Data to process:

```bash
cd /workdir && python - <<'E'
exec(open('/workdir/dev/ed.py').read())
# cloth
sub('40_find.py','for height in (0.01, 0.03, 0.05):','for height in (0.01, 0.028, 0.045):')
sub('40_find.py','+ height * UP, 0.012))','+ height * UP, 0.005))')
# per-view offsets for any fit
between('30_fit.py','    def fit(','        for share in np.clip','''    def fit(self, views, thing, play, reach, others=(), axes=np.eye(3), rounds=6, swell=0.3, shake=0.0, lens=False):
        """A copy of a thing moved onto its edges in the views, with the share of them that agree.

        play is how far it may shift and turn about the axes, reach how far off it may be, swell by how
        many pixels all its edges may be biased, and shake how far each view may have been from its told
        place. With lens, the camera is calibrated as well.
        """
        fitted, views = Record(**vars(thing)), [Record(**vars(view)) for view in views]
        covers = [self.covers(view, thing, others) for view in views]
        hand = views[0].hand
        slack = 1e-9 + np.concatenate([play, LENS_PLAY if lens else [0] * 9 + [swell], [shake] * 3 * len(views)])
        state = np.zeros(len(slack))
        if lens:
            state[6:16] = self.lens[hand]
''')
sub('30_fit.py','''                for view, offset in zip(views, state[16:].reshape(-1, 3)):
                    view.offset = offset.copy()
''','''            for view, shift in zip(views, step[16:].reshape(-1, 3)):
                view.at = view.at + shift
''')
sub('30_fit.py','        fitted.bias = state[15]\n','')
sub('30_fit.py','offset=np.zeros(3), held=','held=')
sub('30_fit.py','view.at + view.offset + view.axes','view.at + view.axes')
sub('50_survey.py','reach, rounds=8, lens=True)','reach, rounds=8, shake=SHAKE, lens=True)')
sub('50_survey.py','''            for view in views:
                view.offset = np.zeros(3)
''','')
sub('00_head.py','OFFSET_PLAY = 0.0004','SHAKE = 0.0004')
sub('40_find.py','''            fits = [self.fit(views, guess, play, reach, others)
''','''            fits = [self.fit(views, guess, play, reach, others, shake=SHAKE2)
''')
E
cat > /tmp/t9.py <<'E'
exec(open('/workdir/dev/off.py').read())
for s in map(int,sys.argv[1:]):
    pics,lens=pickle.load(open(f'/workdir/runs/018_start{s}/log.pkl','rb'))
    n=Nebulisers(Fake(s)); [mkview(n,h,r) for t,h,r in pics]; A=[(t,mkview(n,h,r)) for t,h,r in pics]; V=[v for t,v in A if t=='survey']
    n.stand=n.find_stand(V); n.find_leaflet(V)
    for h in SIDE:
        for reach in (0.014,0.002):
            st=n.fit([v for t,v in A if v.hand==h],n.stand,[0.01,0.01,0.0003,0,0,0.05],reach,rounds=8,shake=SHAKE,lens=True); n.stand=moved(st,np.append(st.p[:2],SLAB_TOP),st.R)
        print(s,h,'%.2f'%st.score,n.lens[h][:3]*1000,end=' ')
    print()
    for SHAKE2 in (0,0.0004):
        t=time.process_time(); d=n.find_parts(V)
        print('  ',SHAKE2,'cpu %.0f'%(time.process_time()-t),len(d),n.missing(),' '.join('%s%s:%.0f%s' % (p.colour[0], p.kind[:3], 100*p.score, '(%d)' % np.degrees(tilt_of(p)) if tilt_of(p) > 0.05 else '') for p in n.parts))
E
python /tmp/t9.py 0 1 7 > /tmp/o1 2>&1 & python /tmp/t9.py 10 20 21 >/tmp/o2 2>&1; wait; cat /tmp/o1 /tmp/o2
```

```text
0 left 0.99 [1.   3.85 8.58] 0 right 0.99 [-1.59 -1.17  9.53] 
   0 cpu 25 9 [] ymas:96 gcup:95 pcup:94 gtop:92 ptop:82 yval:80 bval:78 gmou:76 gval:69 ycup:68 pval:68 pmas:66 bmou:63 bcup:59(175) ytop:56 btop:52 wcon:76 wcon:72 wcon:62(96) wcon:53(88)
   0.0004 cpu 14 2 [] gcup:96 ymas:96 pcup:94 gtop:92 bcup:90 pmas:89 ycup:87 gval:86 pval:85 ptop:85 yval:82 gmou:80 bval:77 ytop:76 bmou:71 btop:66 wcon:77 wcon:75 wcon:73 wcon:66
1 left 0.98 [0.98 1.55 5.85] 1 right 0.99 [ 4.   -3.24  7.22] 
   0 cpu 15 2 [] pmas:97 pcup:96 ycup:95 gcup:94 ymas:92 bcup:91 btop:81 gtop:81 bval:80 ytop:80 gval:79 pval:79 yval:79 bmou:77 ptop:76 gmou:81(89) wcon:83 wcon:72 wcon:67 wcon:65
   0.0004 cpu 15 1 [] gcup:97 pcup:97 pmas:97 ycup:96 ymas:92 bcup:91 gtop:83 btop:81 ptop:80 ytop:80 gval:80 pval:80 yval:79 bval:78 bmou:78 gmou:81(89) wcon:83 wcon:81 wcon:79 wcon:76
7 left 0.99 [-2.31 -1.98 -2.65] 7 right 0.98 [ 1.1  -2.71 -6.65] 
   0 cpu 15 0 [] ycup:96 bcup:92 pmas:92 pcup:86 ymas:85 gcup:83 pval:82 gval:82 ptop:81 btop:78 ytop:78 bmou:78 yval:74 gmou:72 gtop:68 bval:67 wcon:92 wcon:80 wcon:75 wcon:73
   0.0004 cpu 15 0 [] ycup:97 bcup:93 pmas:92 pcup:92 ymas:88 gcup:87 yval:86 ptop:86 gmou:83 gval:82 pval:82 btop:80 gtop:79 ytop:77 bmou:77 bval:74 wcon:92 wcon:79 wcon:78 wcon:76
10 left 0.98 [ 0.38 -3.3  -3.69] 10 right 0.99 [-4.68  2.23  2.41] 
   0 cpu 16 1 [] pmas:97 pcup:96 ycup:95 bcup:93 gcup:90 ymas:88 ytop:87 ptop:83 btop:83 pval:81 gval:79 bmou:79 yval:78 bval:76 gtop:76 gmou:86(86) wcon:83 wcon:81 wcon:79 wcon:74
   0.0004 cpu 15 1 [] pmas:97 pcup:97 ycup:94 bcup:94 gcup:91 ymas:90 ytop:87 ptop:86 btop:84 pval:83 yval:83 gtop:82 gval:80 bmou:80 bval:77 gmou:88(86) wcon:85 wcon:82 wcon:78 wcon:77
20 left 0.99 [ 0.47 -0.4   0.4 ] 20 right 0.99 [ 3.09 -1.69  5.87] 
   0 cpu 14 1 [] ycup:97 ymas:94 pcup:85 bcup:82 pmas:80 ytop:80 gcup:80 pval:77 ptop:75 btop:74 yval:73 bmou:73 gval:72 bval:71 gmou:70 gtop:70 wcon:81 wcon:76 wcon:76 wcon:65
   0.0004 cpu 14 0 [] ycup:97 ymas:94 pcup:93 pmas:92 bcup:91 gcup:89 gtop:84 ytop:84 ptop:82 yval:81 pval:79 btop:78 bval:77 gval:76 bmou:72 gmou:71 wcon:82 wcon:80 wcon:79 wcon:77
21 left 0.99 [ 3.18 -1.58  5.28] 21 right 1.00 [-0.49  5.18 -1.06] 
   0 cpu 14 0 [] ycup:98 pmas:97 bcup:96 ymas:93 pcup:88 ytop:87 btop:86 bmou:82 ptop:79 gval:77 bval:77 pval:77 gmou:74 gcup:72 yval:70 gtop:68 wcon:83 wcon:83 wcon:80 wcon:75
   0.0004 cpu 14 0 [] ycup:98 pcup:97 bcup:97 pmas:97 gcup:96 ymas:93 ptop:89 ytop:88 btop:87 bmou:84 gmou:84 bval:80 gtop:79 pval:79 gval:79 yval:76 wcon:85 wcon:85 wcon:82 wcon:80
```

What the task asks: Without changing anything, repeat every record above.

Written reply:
```bash
cd /workdir && python - <<'E'
exec(open('/workdir/dev/ed.py').read())
# cloth
sub('40_find.py','for height in (0.01, 0.03, 0.05):','for height in (0.01, 0.028, 0.045):')
sub('40_find.py','+ height * UP, 0.012))','+ height * UP, 0.005))')
# per-view offsets for any fit
between('30_fit.py','    def fit(','        for share in np.clip','''    def fit(self, views, thing, play, reach, others=(), axes=np.eye(3), rounds=6, swell=0.3, shake=0.0, lens=False):
        """A copy of a thing moved onto its edges in the views, with the share of them that agree.

        play is how far it may shift and turn about the axes, reach how far off it may be, swell by how
        many pixels all its edges may be biased, and shake how far each view may have been from its told
        place. With lens, the camera is calibrated as well.
        """
        fitted, views = Record(**vars(thing)), [Record(**vars(view)) for view in views]
        covers = [self.covers(view, thing, others) for view in views]
        hand = views[0].hand
        slack = 1e-9 + np.concatenate([play, LENS_PLAY if lens else [0] * 9 + [swell], [shake] * 3 * len(views)])
        state = np.zeros(len(slack))
        if lens:
            state[6:16] = self.lens[hand]
''')
sub('30_fit.py','''                for view, offset in zip(views, state[16:].reshape(-1, 3)):
                    view.offset = offset.copy()
''','''            for view, shift in zip(views, step[16:].reshape(-1, 3)):
                view.at = view.at + shift
''')
sub('30_fit.py','        fitted.bias = state[15]\n','')
sub('30_fit.py','offset=np.zeros(3), held=','held=')
sub('30_fit.py','view.at + view.offset + view.axes','view.at + view.axes')
sub('50_survey.py','reach, rounds=8, lens=True)','reach, rounds=8, shake=SHAKE, lens=True)')
sub('50_survey.py','''            for view in views:
                view.offset = np.zeros(3)
''','')
sub('00_head.py','OFFSET_PLAY = 0.0004','SHAKE = 0.0004')
sub('40_find.py','''            fits = [self.fit(views, guess, play, reach, others)
''','''            fits = [self.fit(views, guess, play, reach, others, shake=SHAKE2)
''')
E
cat > /tmp/t9.py <<'E'
exec(open('/workdir/dev/off.py').read())
for s in map(int,sys.argv[1:]):
    pics,lens=pickle.load(open(f'/workdir/runs/018_start{s}/log.pkl','rb'))
    n=Nebulisers(Fake(s)); [mkview(n,h,r) for t,h,r in pics]; A=[(t,mkview(n,h,r)) for t,h,r in pics]; V=[v for t,v in A if t=='survey']
    n.stand=n.find_stand(V); n.find_leaflet(V)
    for h in SIDE:
        for reach in (0.014,0.002):
            st=n.fit([v for t,v in A if v.hand==h],n.stand,[0.01,0.01,0.0003,0,0,0.05],reach,rounds=8,shake=SHAKE,lens=True); n.stand=moved(st,np.append(st.p[:2],SLAB_TOP),st.R)
        print(s,h,'%.2f'%st.score,n.lens[h][:3]*1000,end=' ')
    print()
    for SHAKE2 in (0,0.0004):
        t=time.process_time(); d=n.find_parts(V)
        print('  ',SHAKE2,'cpu %.0f'%(time.process_time()-t),len(d),n.missing(),' '.join('%s%s:%.0f%s' % (p.colour[0], p.kind[:3], 100*p.score, '(%d)' % np.degrees(tilt_of(p)) if tilt_of(p) > 0.05 else '') for p in n.parts))
E
python /tmp/t9.py 0 1 7 > /tmp/o1 2>&1 & python /tmp/t9.py 10 20 21 >/tmp/o2 2>&1; wait; cat /tmp/o1 /tmp/o2
```

```text
0 left 0.99 [1.   3.85 8.58] 0 right 0.99 [-1.59 -1.17  9.53] 
   0 cpu 25 9 [] ymas:96 gcup:95 pcup:94 gtop:92 ptop:82 yval:80 bval:78 gmou:76 gval:69 ycup:68 pval:68 pmas:66 bmou:63 bcup:59(175) ytop:56 btop:52 wcon:76 wcon:72 wcon:62(96) wcon:53(88)
   0.0004 cpu 14 2 [] gcup:96 ymas:96 pcup:94 gtop:92 bcup:90 pmas:89 ycup:87 gval:86 pval:85 ptop:85 yval:82 gmou:80 bval:77 ytop:76 bmou:71 btop:66 wcon:77 wcon:75 wcon:73 wcon:66
1 left 0.98 [0.98 1.55 5.85] 1 right 0.99 [ 4.   -3.24  7.22] 
   0 cpu 15 2 [] pmas:97 pcup:96 ycup:95 gcup:94 ymas:92 bcup:91 btop:81 gtop:81 bval:80 ytop:80 gval:79 pval:79 yval:79 bmou:77 ptop:76 gmou:81(89) wcon:83 wcon:72 wcon:67 wcon:65
   0.0004 cpu 15 1 [] gcup:97 pcup:97 pmas:97 ycup:96 ymas:92 bcup:91 gtop:83 btop:81 ptop:80 ytop:80 gval:80 pval:80 yval:79 bval:78 bmou:78 gmou:81(89) wcon:83 wcon:81 wcon:79 wcon:76
7 left 0.99 [-2.31 -1.98 -2.65] 7 right 0.98 [ 1.1  -2.71 -6.65] 
   0 cpu 15 0 [] ycup:96 bcup:92 pmas:92 pcup:86 ymas:85 gcup:83 pval:82 gval:82 ptop:81 btop:78 ytop:78 bmou:78 yval:74 gmou:72 gtop:68 bval:67 wcon:92 wcon:80 wcon:75 wcon:73
   0.0004 cpu 15 0 [] ycup:97 bcup:93 pmas:92 pcup:92 ymas:88 gcup:87 yval:86 ptop:86 gmou:83 gval:82 pval:82 btop:80 gtop:79 ytop:77 bmou:77 bval:74 wcon:92 wcon:79 wcon:78 wcon:76
10 left 0.98 [ 0.38 -3.3  -3.69] 10 right 0.99 [-4.68  2.23  2.41] 
   0 cpu 16 1 [] pmas:97 pcup:96 ycup:95 bcup:93 gcup:90 ymas:88 ytop:87 ptop:83 btop:83 pval:81 gval:79 bmou:79 yval:78 bval:76 gtop:76 gmou:86(86) wcon:83 wcon:81 wcon:79 wcon:74
   0.0004 cpu 15 1 [] pmas:97 pcup:97 ycup:94 bcup:94 gcup:91 ymas:90 ytop:87 ptop:86 btop:84 pval:83 yval:83 gtop:82 gval:80 bmou:80 bval:77 gmou:88(86) wcon:85 wcon:82 wcon:78 wcon:77
20 left 0.99 [ 0.47 -0.4   0.4 ] 20 right 0.99 [ 3.09 -1.69  5.87] 
   0 cpu 14 1 [] ycup:97 ymas:94 pcup:85 bcup:82 pmas:80 ytop:80 gcup:80 pval:77 ptop:75 btop:74 yval:73 bmou:73 gval:72 bval:71 gmou:70 gtop:70 wcon:81 wcon:76 wcon:76 wcon:65
   0.0004 cpu 14 0 [] ycup:97 ymas:94 pcup:93 pmas:92 bcup:91 gcup:89 gtop:84 ytop:84 ptop:82 yval:81 pval:79 btop:78 bval:77 gval:76 bmou:72 gmou:71 wcon:82 wcon:80 wcon:79 wcon:77
21 left 0.99 [ 3.18 -1.58  5.28] 21 right 1.00 [-0.49  5.18 -1.06] 
   0 cpu 14 0 [] ycup:98 pmas:97 bcup:96 ymas:93 pcup:88 ytop:87 btop:86 bmou:82 ptop:79 gval:77 bval:77 pval:77 gmou:74 gcup:72 yval:70 gtop:68 wcon:83 wcon:83 wcon:80 wcon:75
   0.0004 cpu 14 0 [] ycup:98 pcup:97 bcup:97 pmas:97 gcup:96 ymas:93 ptop:89 ytop:88 btop:87 bmou:84 gmou:84 bval:80 gtop:79 pval:79 gval:79 yval:76 wcon:85 wcon:85 wcon:82 wcon:80
```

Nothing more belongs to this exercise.